Cecilia Kang of the Washington Post moderated the panel, which was part of the Tech Policy Summit series at CES, instigating discussions ranging from whether the FCC had the appropriate authority to issue the Order, to what impact participants felt it would have on the future of the Internet.

The FCC Open Internet Order lays out three principles by which internet service providers (ISPs) must abide.  First, ISPs must provide services in a transparent manner by disclosing their network management practices and performance characteristics.  Second, network providers must not block lawful content from their customers, and third, providers may not unreasonably discriminate by prioritizing certain network traffic without sufficient reason.

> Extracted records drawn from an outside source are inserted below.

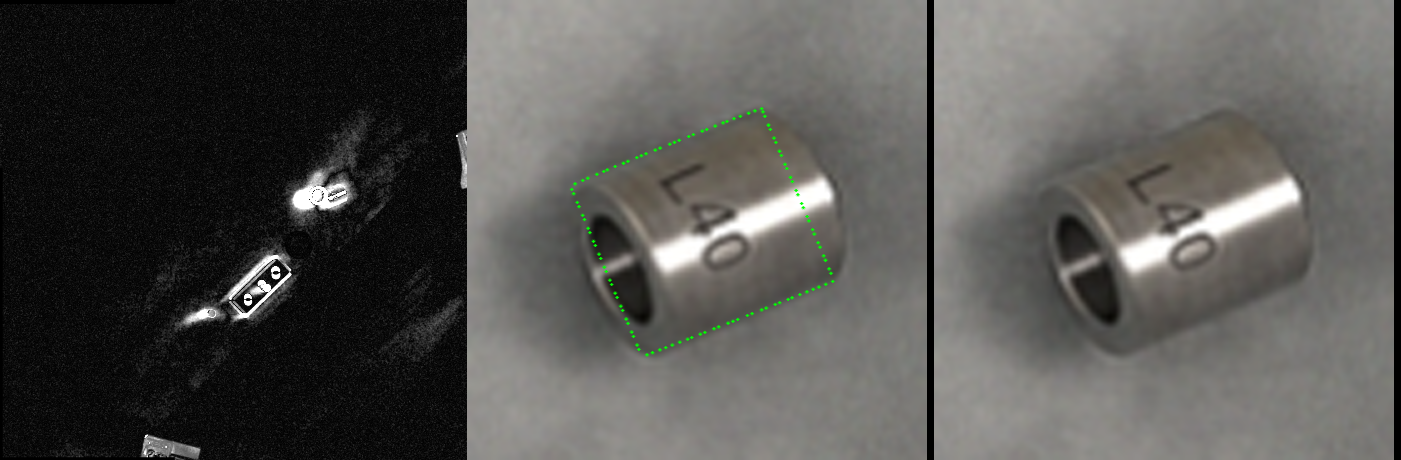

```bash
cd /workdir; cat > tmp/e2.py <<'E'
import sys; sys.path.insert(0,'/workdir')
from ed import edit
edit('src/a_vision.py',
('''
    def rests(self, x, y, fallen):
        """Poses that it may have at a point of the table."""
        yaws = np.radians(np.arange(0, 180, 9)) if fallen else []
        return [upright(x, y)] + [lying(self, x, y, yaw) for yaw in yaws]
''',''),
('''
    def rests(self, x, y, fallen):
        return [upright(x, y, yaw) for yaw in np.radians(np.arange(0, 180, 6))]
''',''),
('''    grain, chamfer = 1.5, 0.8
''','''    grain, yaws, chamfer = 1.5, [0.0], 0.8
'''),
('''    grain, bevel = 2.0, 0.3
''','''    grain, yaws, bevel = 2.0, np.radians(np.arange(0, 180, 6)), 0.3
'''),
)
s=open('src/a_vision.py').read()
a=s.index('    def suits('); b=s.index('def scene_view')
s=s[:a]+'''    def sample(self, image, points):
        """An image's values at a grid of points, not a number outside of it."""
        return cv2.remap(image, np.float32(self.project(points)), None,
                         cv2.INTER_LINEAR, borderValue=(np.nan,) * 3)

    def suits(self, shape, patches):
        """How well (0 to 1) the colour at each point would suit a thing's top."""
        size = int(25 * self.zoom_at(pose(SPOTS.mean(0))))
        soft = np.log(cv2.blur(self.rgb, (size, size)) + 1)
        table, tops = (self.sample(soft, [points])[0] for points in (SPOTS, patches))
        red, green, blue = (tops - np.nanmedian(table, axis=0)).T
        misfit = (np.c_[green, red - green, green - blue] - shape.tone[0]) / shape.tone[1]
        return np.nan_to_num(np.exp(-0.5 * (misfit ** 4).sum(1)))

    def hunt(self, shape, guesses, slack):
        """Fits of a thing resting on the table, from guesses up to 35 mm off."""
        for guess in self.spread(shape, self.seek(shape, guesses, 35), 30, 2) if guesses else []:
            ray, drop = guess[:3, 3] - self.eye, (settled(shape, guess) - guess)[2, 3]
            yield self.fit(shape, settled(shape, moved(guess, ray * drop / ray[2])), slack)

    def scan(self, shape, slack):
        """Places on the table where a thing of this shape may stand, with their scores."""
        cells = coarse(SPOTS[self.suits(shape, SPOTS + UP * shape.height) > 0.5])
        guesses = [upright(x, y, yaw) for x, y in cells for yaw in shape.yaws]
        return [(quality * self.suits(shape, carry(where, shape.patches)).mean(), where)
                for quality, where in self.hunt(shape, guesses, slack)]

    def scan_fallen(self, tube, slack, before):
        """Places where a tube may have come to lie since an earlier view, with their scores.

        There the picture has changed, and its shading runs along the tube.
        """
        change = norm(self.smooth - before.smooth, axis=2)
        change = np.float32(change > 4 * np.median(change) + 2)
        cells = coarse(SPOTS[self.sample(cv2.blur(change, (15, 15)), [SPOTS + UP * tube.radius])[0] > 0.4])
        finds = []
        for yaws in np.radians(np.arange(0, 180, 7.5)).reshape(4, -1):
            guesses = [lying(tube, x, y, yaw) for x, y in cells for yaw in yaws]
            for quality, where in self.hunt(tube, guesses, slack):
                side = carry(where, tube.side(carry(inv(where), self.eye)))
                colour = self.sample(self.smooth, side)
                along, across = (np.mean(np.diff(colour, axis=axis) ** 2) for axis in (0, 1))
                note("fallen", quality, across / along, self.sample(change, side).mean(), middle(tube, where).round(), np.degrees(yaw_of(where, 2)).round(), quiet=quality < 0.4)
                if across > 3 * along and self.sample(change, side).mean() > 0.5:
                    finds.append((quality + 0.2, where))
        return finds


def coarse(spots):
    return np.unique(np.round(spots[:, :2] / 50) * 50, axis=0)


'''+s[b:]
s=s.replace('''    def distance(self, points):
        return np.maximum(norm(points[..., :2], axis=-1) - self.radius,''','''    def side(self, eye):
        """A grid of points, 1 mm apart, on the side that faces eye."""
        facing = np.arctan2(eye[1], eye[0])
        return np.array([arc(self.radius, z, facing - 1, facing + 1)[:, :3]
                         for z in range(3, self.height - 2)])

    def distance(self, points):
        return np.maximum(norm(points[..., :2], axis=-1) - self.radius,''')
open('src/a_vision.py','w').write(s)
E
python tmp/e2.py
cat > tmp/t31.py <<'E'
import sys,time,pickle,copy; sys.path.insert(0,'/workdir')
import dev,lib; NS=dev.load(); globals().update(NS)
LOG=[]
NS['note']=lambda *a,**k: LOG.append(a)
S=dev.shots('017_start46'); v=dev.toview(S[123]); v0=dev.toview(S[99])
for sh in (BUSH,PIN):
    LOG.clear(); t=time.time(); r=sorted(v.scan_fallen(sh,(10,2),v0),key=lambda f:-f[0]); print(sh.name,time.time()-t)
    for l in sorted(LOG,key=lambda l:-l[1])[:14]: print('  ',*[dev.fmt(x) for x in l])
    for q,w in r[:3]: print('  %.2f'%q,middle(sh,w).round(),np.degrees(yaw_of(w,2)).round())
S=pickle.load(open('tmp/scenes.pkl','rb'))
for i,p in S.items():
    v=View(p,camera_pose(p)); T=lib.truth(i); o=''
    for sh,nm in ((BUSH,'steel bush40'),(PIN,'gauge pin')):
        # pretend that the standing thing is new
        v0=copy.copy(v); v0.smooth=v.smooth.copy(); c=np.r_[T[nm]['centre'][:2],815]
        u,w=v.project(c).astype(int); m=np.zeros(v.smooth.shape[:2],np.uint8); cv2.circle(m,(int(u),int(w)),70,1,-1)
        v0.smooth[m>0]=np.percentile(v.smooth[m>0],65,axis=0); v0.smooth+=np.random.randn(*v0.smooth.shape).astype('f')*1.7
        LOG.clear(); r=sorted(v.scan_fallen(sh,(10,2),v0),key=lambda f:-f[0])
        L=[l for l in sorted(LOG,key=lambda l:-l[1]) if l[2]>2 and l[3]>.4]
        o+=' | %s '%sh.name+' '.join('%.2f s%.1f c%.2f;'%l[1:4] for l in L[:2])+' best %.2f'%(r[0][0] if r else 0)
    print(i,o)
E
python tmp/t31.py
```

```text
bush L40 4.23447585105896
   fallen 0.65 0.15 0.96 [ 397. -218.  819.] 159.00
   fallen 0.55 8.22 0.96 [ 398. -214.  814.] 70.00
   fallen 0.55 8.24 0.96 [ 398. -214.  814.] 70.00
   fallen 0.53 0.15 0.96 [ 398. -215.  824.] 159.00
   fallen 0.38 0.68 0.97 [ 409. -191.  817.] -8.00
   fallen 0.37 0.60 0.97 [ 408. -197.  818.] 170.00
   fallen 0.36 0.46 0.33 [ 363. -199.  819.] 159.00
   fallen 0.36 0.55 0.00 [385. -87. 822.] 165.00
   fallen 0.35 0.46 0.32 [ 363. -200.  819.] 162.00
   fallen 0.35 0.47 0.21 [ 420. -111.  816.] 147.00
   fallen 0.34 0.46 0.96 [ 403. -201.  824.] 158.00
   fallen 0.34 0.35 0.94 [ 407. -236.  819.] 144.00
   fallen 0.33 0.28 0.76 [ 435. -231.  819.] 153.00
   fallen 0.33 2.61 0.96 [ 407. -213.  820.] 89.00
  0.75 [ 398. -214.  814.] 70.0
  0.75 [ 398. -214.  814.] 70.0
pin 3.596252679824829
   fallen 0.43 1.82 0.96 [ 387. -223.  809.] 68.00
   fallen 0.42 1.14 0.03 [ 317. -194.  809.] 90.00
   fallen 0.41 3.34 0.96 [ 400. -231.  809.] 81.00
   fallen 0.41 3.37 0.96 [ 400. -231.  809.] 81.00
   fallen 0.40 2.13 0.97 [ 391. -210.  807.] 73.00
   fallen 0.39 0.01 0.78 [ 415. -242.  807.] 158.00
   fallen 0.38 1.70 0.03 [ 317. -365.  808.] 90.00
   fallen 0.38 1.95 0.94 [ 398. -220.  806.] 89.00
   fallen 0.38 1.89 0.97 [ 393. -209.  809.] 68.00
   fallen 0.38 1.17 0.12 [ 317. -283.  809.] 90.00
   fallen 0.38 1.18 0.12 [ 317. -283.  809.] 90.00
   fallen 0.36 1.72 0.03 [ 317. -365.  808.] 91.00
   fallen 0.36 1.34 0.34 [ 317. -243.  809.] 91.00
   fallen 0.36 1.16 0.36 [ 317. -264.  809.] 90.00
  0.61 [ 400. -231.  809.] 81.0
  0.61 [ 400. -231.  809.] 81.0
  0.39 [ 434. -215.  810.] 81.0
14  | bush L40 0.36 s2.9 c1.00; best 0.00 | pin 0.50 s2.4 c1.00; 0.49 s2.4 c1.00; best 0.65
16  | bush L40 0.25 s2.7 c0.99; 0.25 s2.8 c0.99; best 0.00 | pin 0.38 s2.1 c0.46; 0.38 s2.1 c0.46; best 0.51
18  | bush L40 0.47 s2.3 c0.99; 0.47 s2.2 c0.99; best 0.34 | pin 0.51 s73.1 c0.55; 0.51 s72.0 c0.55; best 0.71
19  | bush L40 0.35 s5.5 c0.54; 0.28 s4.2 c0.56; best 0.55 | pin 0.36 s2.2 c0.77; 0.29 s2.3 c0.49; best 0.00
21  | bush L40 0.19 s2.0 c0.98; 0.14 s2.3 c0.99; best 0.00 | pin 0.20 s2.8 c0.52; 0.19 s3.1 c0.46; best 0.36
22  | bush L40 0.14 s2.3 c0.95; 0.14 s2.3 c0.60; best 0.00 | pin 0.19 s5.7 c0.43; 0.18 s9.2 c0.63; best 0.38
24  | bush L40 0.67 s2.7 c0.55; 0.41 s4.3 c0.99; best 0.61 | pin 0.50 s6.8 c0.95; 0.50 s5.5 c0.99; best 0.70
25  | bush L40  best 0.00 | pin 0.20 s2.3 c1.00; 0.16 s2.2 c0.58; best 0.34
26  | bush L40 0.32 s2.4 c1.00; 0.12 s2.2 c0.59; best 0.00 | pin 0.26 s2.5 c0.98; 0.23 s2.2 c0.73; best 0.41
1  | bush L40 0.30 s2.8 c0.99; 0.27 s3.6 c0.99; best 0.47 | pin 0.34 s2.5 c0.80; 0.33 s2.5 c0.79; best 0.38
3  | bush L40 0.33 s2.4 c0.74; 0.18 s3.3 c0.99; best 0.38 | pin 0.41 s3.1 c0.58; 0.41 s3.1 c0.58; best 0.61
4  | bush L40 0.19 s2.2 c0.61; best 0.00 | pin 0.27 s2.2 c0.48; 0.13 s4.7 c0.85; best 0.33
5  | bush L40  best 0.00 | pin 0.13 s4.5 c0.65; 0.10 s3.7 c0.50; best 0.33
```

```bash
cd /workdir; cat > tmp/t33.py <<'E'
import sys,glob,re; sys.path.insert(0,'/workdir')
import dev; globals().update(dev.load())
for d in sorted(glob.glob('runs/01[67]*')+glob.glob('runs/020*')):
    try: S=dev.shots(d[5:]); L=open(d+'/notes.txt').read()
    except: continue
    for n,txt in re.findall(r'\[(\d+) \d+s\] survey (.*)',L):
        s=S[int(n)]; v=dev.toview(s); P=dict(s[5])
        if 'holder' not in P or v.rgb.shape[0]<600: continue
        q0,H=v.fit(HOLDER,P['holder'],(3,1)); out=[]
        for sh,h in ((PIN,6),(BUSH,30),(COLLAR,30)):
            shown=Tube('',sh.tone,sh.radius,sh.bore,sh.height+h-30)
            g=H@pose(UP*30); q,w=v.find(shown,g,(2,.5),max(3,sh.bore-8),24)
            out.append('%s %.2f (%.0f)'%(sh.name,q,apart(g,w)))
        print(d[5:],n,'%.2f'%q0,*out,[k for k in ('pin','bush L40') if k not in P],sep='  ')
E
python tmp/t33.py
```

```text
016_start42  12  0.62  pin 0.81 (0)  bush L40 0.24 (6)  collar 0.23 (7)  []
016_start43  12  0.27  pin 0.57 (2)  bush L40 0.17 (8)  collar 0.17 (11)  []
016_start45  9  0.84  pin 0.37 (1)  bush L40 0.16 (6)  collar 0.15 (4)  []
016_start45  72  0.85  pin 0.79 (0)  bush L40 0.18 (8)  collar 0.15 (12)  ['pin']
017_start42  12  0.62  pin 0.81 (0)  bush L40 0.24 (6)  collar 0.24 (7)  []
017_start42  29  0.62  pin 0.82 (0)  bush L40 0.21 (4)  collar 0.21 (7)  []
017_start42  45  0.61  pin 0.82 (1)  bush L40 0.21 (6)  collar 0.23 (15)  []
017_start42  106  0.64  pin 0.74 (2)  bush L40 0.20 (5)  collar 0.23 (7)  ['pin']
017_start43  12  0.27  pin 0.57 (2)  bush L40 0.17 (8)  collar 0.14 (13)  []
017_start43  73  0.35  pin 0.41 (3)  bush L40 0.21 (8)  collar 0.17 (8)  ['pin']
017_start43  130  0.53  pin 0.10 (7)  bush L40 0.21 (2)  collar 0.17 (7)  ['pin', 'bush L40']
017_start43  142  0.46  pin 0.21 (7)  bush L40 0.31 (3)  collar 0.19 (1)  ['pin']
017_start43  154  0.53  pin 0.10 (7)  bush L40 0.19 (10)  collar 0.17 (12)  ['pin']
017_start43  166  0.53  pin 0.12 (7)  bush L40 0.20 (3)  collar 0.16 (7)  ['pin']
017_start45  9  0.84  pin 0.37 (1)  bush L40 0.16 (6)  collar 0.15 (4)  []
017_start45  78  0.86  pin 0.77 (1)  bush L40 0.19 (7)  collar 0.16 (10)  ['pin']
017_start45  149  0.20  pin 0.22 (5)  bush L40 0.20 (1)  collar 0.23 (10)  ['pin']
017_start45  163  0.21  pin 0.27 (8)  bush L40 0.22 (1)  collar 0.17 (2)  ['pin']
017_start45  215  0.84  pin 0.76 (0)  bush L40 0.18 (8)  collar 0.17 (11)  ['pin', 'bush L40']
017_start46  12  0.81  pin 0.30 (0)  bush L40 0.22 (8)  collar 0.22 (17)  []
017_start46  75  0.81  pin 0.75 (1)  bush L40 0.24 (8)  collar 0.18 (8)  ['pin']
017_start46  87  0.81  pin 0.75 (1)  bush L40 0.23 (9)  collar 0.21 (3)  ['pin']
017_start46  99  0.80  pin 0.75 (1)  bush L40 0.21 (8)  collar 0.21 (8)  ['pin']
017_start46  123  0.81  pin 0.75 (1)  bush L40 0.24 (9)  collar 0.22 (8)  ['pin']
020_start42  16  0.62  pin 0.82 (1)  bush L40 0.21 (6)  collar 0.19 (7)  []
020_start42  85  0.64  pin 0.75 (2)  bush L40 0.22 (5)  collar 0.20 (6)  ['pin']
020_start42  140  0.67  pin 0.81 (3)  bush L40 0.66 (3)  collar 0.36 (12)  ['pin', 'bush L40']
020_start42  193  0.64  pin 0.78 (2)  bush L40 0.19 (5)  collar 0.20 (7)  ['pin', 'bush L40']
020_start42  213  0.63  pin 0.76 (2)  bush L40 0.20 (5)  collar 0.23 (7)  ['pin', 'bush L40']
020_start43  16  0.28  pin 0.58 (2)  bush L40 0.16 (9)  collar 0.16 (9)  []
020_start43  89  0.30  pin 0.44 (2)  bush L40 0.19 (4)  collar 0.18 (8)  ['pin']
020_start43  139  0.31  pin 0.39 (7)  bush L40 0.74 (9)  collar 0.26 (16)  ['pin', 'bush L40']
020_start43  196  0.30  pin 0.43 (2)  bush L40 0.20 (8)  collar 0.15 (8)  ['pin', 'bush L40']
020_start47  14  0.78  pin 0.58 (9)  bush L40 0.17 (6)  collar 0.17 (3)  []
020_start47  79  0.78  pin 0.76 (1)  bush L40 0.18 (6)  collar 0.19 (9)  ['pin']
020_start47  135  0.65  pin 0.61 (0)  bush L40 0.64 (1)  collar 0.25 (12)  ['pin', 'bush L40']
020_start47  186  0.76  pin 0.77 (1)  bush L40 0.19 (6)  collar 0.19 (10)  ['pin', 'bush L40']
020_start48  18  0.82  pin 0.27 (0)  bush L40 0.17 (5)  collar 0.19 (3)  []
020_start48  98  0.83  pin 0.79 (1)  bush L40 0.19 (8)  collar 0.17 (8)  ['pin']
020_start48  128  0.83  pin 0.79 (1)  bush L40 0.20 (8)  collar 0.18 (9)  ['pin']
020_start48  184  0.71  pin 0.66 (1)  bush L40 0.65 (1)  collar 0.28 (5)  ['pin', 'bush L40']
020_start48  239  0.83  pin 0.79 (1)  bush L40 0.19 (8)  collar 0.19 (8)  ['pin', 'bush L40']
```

A representative from each of network providers AT&T and Verizon indicated that their companies opposed the order.  Both, however, indicated that they felt the FCC had done a good job in a difficult position.

“The FCC did a great job of dealing with this issue,” said Tom Tauke, an executive vice president of public affairs and policy at Verizon.  “The fact is that Congress hasn’t addressed this issue… the FCC was working on shaky statutory authority.”

James Cicconi, senior vice president of external and legislative affairs at AT&T, asserted that the regulation was unnecessary and imposed a burden on the industry based on hypothetical situations.

“The problem when you’re dealing with hypotheticals, is that there is an infinite variety,” he said.  “If you try to legislate or regulate every one of them, you can shut down what you’re trying to protect.”

Rick Whitt, Washington media and telecommunications counsel for Google, supported the measure due to its moderate nature.

“This should be seen as an interim step – nothing happens in big steps in Washington,” said Whitt, going on to call the policy one “not of ‘wait and see,’ but rather of ‘watch and see.'”

The issue has also become a lightning rod for political debate, with many Republicans in the House vowing to use the newly-acquired majority to strike down the Order.

Neil Fried, Republican chief counsel on communications and technology matters for the Energy and Commerce Committee in the House of Representatives, indicated that reversing the Order was a high priority for Republicans in the 112th Congress.

“Net Neutrality is where we start on our tech policy docket,” he said, calling the Order a burden on business.

Roger Sherman, Democratic chief counsel for communications and technology policy for the House Committee on Energy and Commerce, countered Fried’s assertions.

“We think it’s just the opposite. We think net neutrality protects the internet,” said Sherman, while leaving the possibility of alternative solutions on the table.  “If the GOP wants to open this issue and talk about ways to protect the internet rather than just gut what the FCC has done, we’re certainly open to that”

Jonathan began his career as a journalist before turning his focus to law and policy. He is an attorney licensed in Texas and the District of Columbia and has worked previously as a political reporter, in political campaign communications and on Capitol Hill. He holds a B.A. in Journalism from the University of Washington and a J.D. from Villanova Law School, where he focused his studies on Internet and intellectual property law and policy. He lives in Washington, D.C., where he roots for Seattle sports teams and plays guitar in his free time.

FCC

Cable Group NCTA Says Deny Exclusive Multitenant Access, But Not Wiring, Agreements

NCTA said the FCC should deny exclusive access to these buildings, but not exclusive wiring agreements.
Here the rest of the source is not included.